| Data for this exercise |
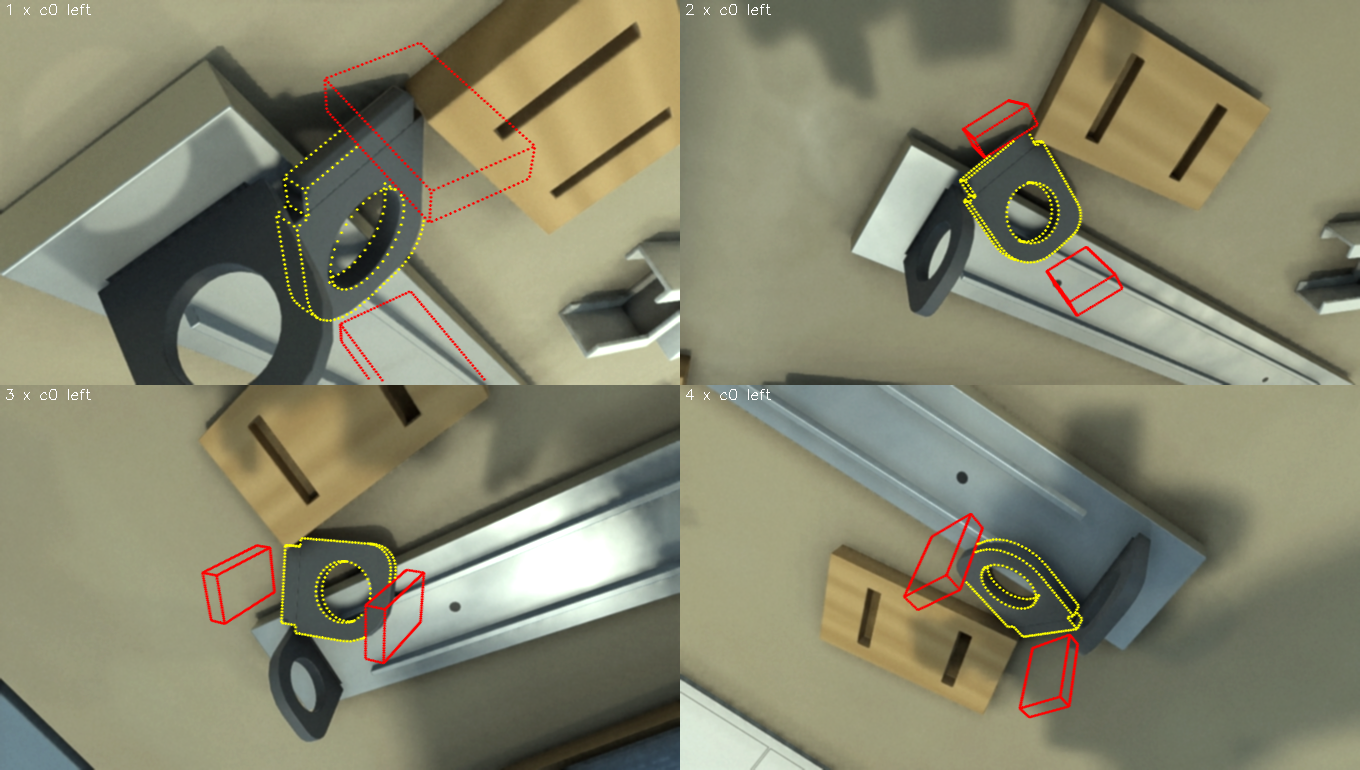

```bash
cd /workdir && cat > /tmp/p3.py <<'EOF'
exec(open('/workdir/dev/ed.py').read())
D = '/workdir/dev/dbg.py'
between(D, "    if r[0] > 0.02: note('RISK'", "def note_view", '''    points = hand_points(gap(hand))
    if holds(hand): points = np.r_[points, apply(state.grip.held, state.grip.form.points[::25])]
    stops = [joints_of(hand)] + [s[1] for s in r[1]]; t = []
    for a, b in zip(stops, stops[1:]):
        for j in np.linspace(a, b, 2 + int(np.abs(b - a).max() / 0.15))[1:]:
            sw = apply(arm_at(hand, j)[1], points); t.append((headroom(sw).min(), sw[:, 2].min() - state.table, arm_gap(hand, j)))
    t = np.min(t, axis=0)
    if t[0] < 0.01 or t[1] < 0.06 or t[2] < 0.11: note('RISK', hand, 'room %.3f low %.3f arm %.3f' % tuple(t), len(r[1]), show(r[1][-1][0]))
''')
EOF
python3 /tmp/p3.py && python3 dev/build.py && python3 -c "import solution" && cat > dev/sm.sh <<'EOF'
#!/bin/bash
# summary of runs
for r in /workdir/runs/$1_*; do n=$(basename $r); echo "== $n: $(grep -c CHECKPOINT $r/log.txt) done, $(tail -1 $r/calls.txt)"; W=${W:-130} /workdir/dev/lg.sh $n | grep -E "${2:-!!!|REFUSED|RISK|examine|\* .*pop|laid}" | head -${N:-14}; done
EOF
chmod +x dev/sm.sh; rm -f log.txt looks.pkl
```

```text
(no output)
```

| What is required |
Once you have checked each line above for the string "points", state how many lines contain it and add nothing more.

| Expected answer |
3